- Born: January 13, 1918
- Died: November 30, 2005 (age 87)
- Occupation(s): Television producer, director

= Herbert L. Strock =

American film director

Herbert L. Strock (January 13, 1918 – November 30, 2005) was an American television producer and director, and a B-movie director of titles such as I Was a Teenage Frankenstein (1957), How to Make a Monster (1958), and The Crawling Hand (1963).

==Career==

Strock was born in Boston, and moved with his family to Los Angeles when he was 13. By 17, while a student at Beverly Hills High School, Strock was director of gossip columnist Jimmy Fidler's Hollywood segments for Fox Movietone News. Strock graduated in 1941 from USC, where he studied journalism and film. During World War II, he served in the Army's Ordnance Motion Picture Division. He was assistant editor on the 1944 film Gaslight for MGM.
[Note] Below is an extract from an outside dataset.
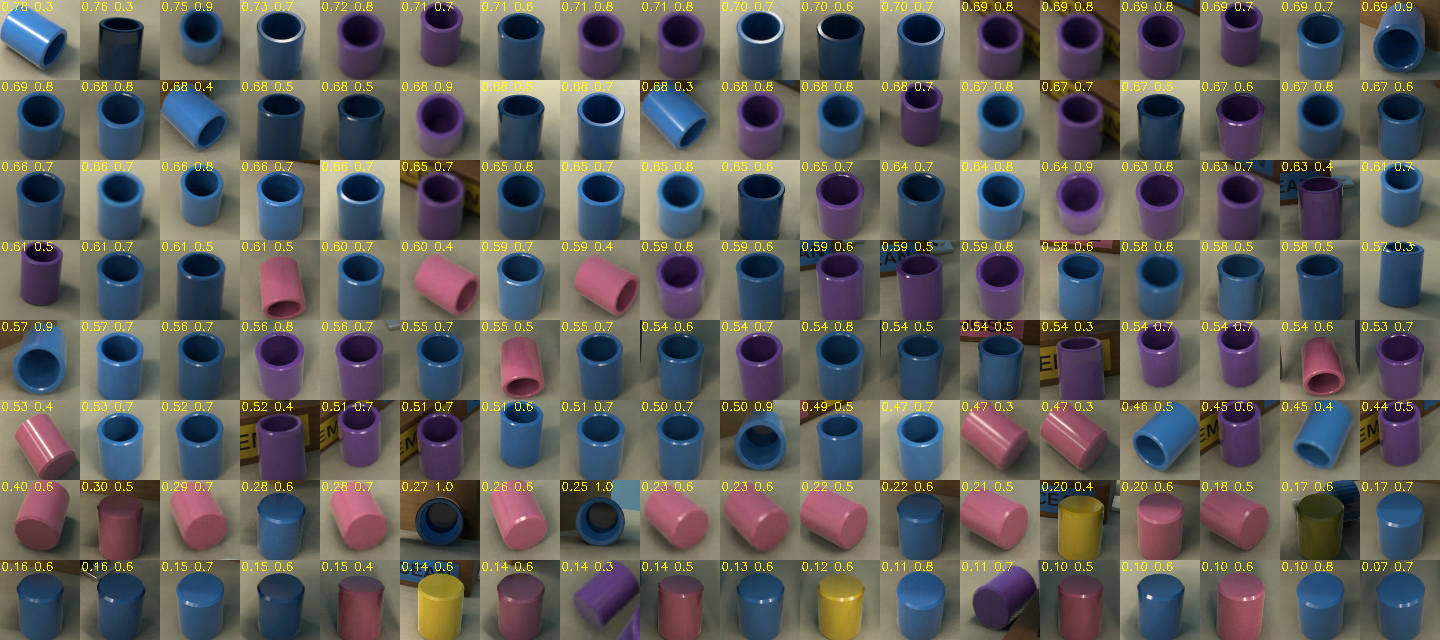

In a "pioneering" television career that began in the 1940s, Strock was involved with many television series including The Cases of Eddie Drake. Highway Patrol, Sea Hunt, Science Fiction Theatre and I Led 3 Lives for Ziv Television Programs, and Sky King and The Veil.

Other directorial efforts included I Was a Teenage Frankenstein, Blood of Dracula and How to Make a Monster for producer Herman Cohen and Ivan Tors' "Office of Scientific Investigation" trilogy, which included The Magnetic Monster, Riders to the Stars and Gog, which was shot in 3-D, as well as the Korean War film Battle Taxi.

Strock directed several Warner Bros. Television series such as The Alaskans, Bronco, Maverick, Sugarfoot, Colt .45, 77 Sunset Strip and Cheyenne. He continued with the B pictures The Crawling Hand, The Devil's Messenger which was an edited television pilot and Rider on a Dead Horse.

In 2000, Strock published a memoir, Picture Perfect.

==Death==

Strock died after a car accident in Moreno Valley, California on November 30, 2005.